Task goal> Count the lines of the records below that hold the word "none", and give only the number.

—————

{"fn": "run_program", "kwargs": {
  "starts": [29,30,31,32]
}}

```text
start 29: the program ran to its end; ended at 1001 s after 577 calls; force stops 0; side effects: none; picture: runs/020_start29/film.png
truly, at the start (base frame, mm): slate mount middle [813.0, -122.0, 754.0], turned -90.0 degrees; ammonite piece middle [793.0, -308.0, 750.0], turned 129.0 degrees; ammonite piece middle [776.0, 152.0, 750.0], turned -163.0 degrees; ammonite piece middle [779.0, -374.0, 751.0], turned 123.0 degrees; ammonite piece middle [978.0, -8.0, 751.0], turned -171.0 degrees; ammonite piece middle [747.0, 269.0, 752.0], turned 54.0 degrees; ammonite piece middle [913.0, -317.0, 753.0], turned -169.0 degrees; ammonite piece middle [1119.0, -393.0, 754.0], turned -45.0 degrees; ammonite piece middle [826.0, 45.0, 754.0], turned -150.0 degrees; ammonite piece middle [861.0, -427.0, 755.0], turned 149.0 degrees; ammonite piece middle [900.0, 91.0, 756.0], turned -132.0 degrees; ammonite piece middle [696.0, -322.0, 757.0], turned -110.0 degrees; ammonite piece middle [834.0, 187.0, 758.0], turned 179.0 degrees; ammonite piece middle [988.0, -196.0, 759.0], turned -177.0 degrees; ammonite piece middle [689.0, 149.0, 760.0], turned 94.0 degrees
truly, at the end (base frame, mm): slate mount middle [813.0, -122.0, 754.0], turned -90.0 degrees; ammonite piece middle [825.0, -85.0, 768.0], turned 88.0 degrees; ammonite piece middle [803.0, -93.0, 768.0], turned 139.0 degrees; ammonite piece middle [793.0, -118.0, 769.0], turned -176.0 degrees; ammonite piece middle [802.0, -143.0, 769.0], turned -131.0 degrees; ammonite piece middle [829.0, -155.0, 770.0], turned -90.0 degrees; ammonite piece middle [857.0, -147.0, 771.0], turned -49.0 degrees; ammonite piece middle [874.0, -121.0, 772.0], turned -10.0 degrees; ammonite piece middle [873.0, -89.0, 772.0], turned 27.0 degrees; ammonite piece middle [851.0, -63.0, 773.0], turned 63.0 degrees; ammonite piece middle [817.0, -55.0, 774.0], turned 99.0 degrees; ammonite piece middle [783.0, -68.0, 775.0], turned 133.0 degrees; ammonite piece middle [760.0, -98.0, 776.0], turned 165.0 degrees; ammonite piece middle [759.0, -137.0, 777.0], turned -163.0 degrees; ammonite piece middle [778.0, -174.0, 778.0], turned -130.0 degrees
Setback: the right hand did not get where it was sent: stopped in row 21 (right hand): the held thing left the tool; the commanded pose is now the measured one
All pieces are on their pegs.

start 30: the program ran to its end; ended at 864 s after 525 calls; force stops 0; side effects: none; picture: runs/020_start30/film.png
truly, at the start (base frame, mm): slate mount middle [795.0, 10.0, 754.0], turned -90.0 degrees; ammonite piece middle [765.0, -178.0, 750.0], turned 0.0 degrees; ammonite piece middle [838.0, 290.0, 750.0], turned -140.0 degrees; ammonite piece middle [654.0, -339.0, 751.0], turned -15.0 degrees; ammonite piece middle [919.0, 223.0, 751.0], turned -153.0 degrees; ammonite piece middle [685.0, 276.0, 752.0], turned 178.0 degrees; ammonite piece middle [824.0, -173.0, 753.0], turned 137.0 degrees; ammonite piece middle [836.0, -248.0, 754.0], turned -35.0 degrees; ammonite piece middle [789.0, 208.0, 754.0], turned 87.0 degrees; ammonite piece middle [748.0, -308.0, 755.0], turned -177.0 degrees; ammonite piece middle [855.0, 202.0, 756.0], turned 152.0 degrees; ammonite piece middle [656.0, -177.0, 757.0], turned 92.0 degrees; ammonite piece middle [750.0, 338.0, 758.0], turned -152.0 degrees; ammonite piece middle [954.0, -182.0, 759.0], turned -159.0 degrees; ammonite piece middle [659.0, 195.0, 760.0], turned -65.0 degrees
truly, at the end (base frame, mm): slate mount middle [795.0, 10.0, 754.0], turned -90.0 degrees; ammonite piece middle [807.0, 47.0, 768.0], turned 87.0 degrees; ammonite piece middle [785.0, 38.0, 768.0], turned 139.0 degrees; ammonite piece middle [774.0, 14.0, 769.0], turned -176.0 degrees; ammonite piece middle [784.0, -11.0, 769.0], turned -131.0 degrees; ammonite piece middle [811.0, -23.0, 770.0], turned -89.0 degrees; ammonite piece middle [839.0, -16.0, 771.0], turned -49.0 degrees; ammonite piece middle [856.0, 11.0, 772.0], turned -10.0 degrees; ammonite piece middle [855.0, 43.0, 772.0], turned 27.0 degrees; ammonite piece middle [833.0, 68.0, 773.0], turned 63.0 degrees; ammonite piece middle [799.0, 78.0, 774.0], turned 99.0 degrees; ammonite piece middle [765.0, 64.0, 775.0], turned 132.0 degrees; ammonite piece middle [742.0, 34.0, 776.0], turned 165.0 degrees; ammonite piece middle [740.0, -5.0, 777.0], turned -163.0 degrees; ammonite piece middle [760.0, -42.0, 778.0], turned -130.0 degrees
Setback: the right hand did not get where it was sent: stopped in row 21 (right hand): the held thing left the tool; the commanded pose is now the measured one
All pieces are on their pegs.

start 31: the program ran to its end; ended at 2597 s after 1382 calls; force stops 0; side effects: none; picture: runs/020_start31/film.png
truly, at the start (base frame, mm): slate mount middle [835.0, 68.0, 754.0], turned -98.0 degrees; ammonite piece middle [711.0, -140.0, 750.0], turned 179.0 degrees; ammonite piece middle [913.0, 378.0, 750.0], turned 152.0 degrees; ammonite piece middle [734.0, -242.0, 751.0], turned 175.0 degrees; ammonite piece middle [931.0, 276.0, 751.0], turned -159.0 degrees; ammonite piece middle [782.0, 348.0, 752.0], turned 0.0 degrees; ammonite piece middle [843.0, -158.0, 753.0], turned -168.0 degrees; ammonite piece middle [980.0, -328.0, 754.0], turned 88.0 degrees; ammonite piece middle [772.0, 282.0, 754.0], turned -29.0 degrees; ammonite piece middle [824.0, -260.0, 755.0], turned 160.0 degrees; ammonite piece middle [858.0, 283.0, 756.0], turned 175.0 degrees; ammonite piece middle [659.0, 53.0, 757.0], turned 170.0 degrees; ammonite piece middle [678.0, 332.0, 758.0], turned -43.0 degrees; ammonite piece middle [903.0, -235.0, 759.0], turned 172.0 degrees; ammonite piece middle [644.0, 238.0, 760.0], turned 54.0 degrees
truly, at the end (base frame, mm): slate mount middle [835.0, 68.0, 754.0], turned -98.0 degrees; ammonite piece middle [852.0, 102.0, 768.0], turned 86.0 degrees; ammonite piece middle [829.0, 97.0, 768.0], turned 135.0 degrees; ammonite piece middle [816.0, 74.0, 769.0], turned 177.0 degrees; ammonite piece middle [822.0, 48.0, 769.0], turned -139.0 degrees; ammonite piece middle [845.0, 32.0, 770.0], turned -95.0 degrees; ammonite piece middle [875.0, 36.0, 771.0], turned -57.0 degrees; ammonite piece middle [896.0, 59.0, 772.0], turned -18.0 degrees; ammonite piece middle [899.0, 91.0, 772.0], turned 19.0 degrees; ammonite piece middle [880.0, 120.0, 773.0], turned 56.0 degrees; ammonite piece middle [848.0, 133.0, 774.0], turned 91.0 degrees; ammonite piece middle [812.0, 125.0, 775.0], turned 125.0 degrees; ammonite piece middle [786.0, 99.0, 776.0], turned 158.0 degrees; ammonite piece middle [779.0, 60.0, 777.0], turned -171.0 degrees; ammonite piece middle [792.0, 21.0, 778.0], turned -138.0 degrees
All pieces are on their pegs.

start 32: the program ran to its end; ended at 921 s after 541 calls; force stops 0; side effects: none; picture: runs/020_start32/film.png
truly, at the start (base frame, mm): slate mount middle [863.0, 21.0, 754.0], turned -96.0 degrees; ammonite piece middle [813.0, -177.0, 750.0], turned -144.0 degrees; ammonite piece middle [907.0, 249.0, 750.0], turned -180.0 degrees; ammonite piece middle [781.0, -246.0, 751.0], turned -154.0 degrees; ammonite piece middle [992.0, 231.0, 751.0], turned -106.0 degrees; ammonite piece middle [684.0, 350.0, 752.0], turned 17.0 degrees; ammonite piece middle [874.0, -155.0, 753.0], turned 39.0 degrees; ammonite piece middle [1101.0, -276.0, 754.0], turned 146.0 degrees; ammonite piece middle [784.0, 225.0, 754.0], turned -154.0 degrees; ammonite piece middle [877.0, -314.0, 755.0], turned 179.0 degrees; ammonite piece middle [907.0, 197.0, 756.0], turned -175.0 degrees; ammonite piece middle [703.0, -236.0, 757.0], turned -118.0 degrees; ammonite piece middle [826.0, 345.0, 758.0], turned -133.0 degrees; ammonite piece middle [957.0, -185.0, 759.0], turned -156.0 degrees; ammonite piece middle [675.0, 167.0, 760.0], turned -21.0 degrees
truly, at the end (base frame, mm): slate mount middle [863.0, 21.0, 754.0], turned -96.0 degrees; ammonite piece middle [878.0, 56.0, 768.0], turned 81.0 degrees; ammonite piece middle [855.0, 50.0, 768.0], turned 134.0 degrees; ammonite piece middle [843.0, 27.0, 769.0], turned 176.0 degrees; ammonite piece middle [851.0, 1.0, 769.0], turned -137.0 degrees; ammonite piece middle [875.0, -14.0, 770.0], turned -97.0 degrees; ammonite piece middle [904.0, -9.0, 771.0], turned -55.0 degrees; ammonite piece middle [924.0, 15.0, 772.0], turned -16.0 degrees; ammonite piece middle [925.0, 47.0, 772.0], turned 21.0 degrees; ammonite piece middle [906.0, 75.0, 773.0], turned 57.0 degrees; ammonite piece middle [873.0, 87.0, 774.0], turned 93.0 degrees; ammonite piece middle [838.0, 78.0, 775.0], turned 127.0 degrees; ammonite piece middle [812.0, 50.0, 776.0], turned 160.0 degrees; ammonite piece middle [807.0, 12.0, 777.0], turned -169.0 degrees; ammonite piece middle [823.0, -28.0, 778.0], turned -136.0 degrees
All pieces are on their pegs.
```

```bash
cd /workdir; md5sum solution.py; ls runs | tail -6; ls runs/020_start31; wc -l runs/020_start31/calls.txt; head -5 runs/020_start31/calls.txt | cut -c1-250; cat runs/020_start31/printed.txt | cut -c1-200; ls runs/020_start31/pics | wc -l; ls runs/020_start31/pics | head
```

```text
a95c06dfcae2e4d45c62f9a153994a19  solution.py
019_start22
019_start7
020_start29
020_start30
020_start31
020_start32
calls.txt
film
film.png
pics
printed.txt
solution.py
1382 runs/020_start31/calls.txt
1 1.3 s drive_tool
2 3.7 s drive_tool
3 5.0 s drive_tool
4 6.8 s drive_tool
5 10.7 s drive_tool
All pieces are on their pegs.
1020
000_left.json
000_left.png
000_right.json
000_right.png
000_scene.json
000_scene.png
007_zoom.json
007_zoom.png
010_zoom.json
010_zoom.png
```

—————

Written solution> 4